3:45-4:10 Volodymyr Hrynkiv, University of Tennessee at Knoxville and Oak Ridge National Laboratory, with Suzanne Lenhart and Vladimir Protopopescu
Optimal Control of Convective Boundary Condition in a Thermistor Problem
Optimal control of a thermistor problem is considered. The heat transfer coefficient is taken as the control. The state system has two nonlinear elliptic partial differential equations. We establish the existence of an optimal control that minimizes the objective functional which involves keeping the temperature and the heat transfer coefficient low (which gives low temperature variation). An optimality system is derived.
8:45-9:10 Julianne Chung, Emory University
SVD Based Filtering Methods for Image Restoration
Image restoration is the process of removing blur and noise from degraded images to recover an approximation of the original image. The mathematical model is an ill-posed inverse problem, and thus regularization must be used. In this talk we consider SVD based regularization (filtering) methods, and various schemes for choosing the regularization parameter. Matrix structure is exploited to reduce the computational complexity of the problem.

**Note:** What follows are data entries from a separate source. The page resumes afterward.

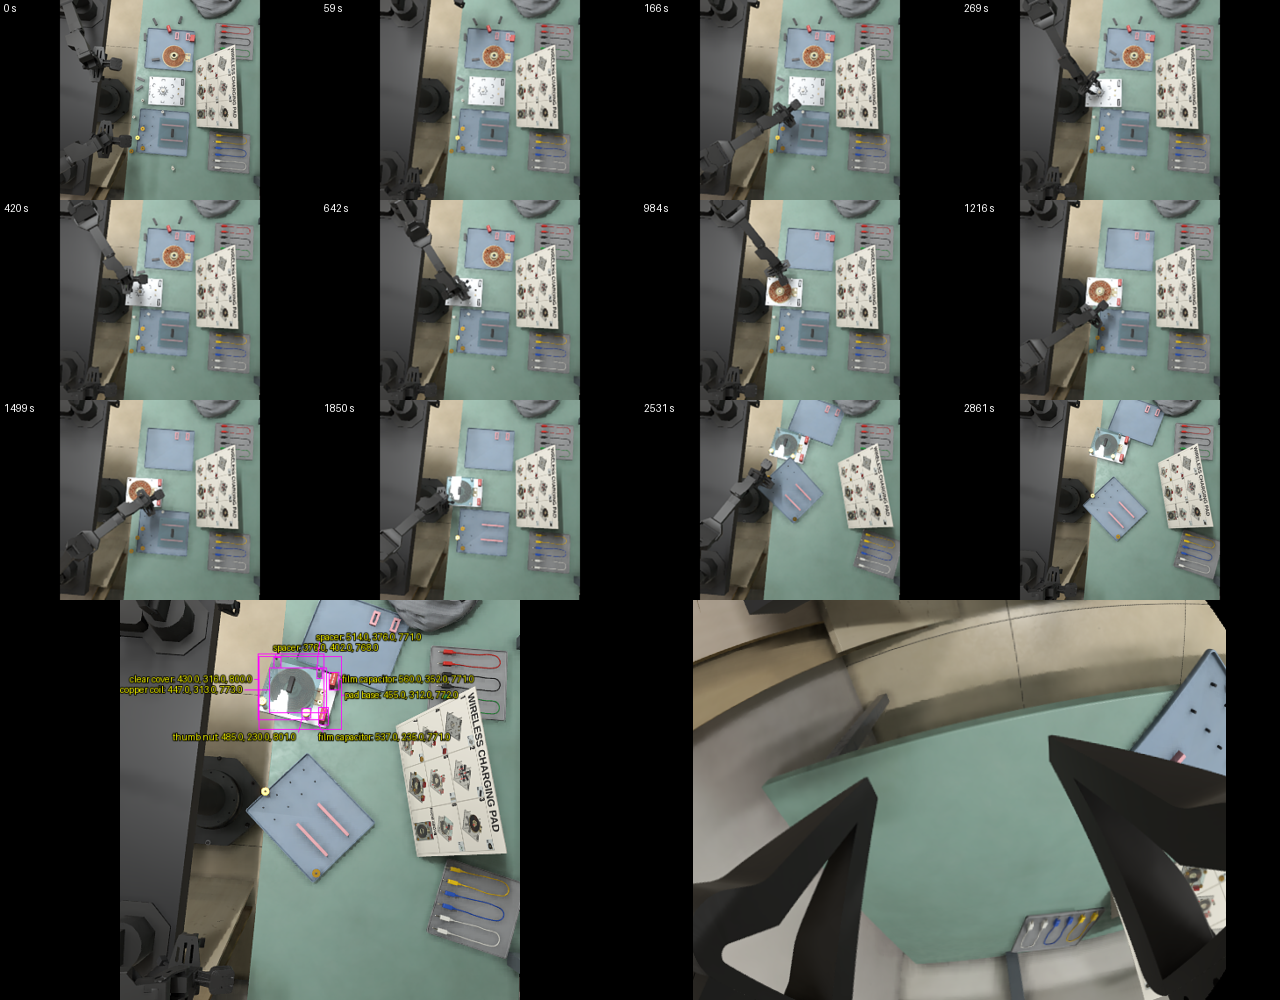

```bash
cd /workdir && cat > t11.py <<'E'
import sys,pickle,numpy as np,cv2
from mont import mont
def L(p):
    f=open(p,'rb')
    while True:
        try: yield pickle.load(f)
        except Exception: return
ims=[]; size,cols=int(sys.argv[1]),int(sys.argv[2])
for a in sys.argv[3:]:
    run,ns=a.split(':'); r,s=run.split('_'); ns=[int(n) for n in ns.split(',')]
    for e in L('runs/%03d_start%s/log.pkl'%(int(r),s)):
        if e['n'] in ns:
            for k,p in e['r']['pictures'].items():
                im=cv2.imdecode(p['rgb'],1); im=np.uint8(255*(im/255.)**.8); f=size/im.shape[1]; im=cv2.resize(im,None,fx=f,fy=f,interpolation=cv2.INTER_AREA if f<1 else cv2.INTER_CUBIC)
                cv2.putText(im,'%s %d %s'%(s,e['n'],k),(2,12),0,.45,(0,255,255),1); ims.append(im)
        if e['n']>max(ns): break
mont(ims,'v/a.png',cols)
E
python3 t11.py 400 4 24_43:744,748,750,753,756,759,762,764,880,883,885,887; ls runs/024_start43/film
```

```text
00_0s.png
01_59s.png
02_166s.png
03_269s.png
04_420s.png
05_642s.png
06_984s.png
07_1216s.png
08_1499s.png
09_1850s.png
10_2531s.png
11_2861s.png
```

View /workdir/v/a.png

Numerical experiments compare effectiveness and efficiency, and also reveal emerging relationships among the methods.
9:15-9:40 Jason Howell, Department of Mathematical Sciences, Clemson University
Applying a defect correction method to viscoelastic fluid flow
The numerical simulation of viscoelastic fluid flow becomes more difficult as a physical parameter, the Weissenberg number, increases. Specifically, at Weissenberg numbers larger than a critical value, the iterative nonlinear solver fails to converge. In this work we apply a defect correction method to the nonlinear Johnson-Segalman model for steady viscoelastic fluid flow and simulate flow through a four-to-one contraction channel. In the defect step, we artificially reduce the Weissenberg number to solve a stable nonlinear problem, then we determine the residual correction by solving a linearized version of the problem.
9:45-10:10 Kang Jin, Department of Mathematics, Auburn University
The Lattice Gas Model and Lattice BGK Model on a 2-D Hexagonal Grid
We present an overview of the HPP model and the Lattice BGK model. Details regarding to boundary condition and initial condition is discussed through implementations on driven cavity flow, Couette flow, and flow pass a plate. We give the results and analysis in different Reynolds numbers.